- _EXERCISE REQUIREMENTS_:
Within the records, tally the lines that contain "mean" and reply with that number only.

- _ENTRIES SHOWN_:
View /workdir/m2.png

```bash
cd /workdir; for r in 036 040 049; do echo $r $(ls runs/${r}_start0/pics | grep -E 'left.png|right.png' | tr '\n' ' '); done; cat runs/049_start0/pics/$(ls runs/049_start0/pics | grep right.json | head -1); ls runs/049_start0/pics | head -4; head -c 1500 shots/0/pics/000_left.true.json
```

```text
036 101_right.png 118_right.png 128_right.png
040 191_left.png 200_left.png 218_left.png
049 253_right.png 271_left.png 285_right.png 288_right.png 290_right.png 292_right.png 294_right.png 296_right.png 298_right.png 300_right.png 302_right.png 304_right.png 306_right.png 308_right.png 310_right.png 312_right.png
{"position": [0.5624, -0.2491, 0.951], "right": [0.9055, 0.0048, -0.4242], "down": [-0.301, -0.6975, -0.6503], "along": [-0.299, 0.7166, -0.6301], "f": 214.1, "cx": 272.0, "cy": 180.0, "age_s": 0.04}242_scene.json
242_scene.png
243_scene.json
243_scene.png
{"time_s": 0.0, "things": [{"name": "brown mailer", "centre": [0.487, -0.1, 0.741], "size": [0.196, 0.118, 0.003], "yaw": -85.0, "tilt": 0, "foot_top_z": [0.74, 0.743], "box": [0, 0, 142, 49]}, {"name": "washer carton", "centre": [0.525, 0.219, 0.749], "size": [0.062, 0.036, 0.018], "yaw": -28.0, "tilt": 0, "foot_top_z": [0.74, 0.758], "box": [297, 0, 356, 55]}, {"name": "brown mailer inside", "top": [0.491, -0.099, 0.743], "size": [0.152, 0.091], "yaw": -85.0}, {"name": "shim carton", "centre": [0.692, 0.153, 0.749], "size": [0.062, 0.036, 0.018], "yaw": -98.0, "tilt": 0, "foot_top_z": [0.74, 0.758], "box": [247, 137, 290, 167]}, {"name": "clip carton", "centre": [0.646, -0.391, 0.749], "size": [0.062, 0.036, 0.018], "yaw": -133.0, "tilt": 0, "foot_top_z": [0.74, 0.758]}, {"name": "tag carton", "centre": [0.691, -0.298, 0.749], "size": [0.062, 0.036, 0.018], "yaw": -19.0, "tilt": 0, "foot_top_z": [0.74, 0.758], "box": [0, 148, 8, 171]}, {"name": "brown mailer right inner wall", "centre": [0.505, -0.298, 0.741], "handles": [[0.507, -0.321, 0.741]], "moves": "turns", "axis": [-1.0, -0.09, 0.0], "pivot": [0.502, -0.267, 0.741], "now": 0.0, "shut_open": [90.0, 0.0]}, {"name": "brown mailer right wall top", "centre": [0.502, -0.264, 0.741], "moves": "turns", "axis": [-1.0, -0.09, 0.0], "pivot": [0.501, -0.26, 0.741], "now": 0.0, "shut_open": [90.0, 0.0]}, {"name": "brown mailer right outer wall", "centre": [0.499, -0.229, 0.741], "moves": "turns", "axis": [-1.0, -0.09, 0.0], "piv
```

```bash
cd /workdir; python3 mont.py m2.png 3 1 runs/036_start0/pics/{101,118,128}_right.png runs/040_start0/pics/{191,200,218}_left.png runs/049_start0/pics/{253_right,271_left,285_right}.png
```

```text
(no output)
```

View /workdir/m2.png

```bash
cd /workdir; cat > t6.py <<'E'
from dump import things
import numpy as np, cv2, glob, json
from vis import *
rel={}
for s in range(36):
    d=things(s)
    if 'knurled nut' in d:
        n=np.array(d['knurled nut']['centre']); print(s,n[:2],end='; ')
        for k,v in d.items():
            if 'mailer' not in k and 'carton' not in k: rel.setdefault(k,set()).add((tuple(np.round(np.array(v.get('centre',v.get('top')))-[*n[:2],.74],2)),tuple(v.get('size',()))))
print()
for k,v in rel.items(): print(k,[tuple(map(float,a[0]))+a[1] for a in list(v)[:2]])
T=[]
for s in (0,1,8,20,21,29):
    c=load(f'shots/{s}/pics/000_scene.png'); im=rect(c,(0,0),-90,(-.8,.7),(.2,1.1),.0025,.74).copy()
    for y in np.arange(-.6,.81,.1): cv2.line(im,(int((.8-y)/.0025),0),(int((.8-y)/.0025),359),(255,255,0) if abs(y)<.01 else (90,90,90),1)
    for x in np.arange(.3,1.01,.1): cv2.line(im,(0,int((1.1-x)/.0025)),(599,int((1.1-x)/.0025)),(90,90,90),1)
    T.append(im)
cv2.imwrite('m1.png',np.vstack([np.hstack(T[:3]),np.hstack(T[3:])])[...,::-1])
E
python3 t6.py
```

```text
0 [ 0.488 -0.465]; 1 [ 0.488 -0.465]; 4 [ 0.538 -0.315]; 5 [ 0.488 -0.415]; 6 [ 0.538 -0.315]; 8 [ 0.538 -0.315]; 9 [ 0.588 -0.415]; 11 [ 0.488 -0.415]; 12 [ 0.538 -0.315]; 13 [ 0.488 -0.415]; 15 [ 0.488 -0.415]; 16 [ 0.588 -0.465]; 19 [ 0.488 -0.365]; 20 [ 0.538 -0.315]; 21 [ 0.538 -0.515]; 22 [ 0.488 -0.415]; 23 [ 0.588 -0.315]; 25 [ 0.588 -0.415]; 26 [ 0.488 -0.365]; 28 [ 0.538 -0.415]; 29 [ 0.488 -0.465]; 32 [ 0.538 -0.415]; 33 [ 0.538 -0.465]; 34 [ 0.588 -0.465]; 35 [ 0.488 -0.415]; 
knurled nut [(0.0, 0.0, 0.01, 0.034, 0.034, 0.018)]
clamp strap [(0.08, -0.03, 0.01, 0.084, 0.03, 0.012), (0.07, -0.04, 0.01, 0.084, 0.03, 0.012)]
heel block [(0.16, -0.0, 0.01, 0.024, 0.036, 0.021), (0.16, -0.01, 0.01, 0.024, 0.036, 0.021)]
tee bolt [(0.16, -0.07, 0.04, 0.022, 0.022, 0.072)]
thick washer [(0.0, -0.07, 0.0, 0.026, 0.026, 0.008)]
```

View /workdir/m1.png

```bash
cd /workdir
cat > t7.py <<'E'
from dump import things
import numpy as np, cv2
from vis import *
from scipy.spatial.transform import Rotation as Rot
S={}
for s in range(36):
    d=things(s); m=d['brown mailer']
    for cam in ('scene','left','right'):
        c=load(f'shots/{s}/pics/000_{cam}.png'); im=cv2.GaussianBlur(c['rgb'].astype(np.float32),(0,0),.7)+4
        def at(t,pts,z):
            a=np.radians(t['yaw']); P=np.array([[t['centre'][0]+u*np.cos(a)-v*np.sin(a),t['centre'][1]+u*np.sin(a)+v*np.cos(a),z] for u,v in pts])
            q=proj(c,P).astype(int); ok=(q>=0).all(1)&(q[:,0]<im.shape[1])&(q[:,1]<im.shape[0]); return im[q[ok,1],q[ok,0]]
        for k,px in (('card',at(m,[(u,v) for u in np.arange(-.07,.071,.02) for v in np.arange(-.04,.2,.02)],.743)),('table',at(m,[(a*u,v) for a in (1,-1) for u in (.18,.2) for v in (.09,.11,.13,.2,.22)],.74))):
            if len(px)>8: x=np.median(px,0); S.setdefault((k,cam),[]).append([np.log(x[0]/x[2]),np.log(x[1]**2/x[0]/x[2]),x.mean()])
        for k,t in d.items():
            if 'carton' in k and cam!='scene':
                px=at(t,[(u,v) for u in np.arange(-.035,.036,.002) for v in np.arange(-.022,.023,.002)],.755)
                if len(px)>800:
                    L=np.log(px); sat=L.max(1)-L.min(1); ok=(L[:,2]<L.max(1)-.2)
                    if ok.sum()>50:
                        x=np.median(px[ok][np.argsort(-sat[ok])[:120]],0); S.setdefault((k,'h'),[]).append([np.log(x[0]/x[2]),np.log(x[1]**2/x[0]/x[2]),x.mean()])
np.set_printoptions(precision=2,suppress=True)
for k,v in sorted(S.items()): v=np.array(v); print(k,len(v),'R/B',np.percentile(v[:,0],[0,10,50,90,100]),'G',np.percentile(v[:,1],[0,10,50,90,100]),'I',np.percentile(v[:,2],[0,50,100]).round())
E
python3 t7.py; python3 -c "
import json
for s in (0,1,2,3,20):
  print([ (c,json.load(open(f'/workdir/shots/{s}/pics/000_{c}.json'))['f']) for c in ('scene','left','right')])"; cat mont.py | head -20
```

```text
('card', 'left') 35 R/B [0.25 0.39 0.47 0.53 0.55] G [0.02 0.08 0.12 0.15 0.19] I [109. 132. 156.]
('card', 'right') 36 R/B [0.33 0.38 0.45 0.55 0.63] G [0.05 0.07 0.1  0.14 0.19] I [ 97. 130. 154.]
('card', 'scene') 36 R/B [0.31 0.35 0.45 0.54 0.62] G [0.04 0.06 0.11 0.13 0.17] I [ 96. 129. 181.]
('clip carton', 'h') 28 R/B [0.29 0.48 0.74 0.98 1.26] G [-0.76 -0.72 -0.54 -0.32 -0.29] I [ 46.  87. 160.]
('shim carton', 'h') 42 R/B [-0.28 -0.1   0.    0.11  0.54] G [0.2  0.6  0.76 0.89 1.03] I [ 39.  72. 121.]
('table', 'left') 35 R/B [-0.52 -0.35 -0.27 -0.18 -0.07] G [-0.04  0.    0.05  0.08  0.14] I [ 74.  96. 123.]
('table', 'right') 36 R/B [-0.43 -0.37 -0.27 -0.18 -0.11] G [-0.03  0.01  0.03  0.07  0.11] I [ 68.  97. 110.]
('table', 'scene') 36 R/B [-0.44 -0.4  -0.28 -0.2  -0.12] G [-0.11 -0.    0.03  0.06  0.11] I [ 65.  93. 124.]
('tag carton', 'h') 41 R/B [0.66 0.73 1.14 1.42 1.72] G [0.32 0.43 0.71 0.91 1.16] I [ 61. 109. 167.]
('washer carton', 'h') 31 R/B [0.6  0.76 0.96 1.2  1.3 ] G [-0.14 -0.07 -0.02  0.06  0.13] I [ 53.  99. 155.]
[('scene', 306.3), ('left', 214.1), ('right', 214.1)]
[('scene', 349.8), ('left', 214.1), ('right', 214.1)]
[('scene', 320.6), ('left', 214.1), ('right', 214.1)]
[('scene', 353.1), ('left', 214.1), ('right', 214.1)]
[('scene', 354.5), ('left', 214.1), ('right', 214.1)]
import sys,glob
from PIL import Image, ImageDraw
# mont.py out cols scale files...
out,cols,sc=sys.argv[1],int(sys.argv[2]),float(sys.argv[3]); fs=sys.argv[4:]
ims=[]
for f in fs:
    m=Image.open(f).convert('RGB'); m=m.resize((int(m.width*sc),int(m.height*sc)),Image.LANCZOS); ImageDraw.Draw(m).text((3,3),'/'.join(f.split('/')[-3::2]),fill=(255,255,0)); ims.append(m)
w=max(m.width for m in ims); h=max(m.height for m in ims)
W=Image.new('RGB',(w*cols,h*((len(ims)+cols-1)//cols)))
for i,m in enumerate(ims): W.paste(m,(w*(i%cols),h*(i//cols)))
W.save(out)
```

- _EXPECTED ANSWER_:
2